Holding perkebunan dan holding semen sebagai contohnya. Sebelum PT Perkebunan Nusantara (PTPN) digabung dalam holding, mereka masih meraup untung hingga Rp250 miliar.
"2016 lalu holding perkebunan rugi Rp2 trilun, padahal sebelum di-holding untung Rp250 miliar. Tak hanya rugi, utang holding perkebunan juga meningkat menjadi Rp60,2 triliun pada 2016," seru Anggota Komisi VI DPR Bambang Haryo kala membeberkan bukti-bukti 'nasib' holding perusahaan BUMN terdahulu di Jakarta, Sabtu, 9 Desember 2017.
Secara operasi, holding perkebunan juga merosot.
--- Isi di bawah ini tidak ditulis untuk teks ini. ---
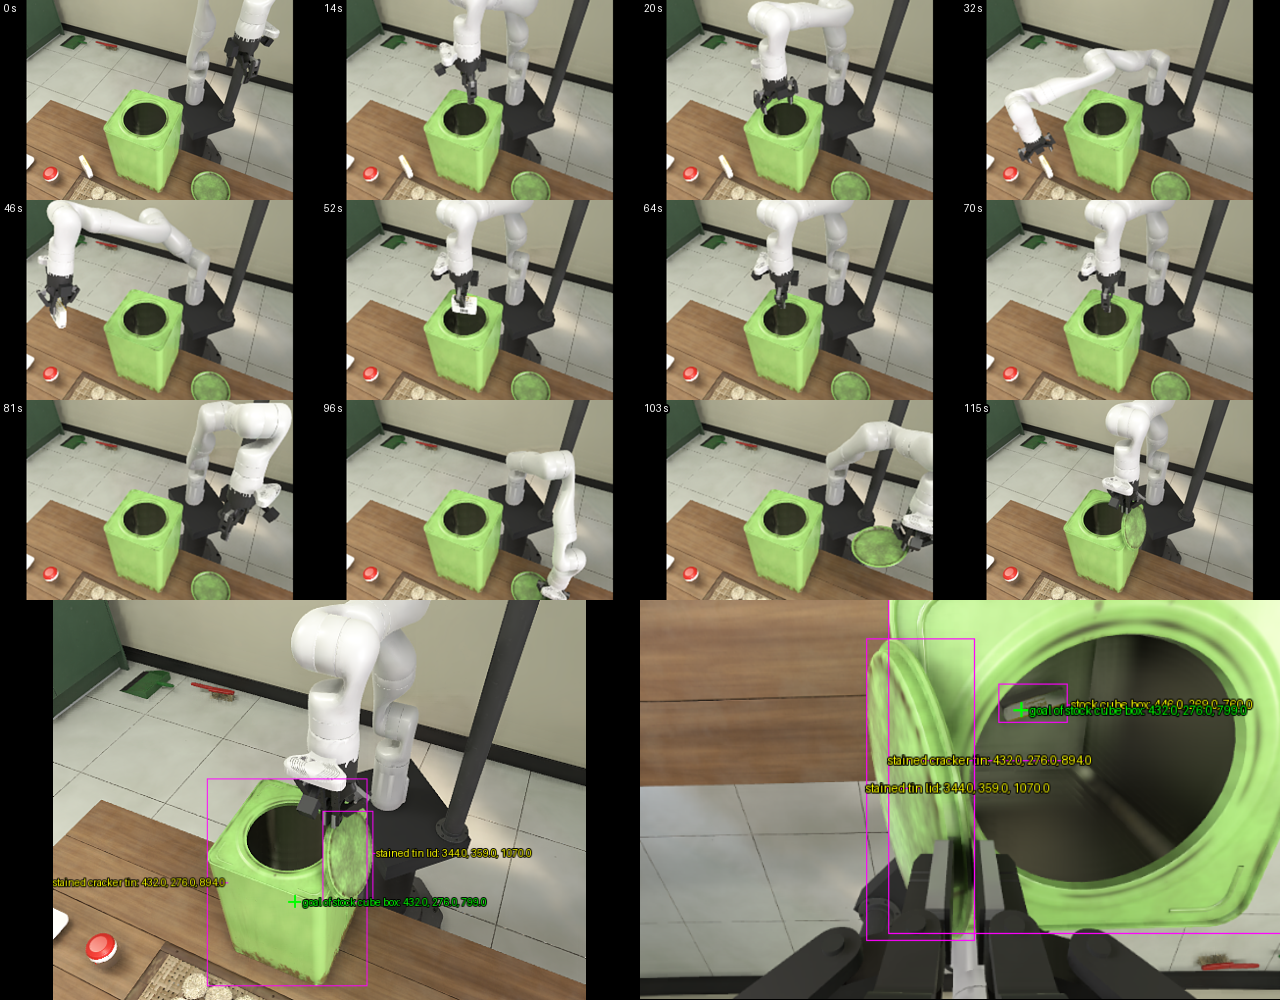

Salah satu indikatornya adalah produksi gula nasional yang sebelum holding mencapai 2,5 juta ton dengan impor gula sebanyak 2,2 juta ton.
"Saat ini produksi gula bukannya meningkat malah menurun. 2016 produksi gula nasional kita hanya 2,2 juta ton dengan impor meningkat jadi tiga juta ton," papar dia.
Setali tiga uang dengan nasib holding semen. Pada 2012 penguasaan pasar domestik atau market share BUMN semen mencapai 48 persen, sayang, usai di-holding malah menukik drastis karena hanya tersisa 21 persen.
"Kami mempertanyakan, apa sebenarnya manfaat pemerintah membentuk holding BUMN? Karena BUMN yang ada saat ini sudah di-holding bukannya membaik kinerjanya, tapi malah terpuruk," ketus Bambang.
Maka itu dia meminta Presiden Joko Widodo memerintahkan Menteri BUMN Rini Soemarno untuk meninjau ulang holding BUMN, baik yang sudah terbentuk maupun yang akan dibentuk.
"Kita mengingatkan Presiden Joko Widodo, jangan sampai salah memutuskan pembentukan holding BUMN ini," harapnya.
Rencananya Kementerian BUMN ingin membentuk enam holding company yakni holding pertambangan, migas, jasa keuangan, dan tiga sektor lainnya yang masih digodok. Holding pertambangan sudah matang, kini holding sektor minyak dan gas (migas) yang tengah digodok.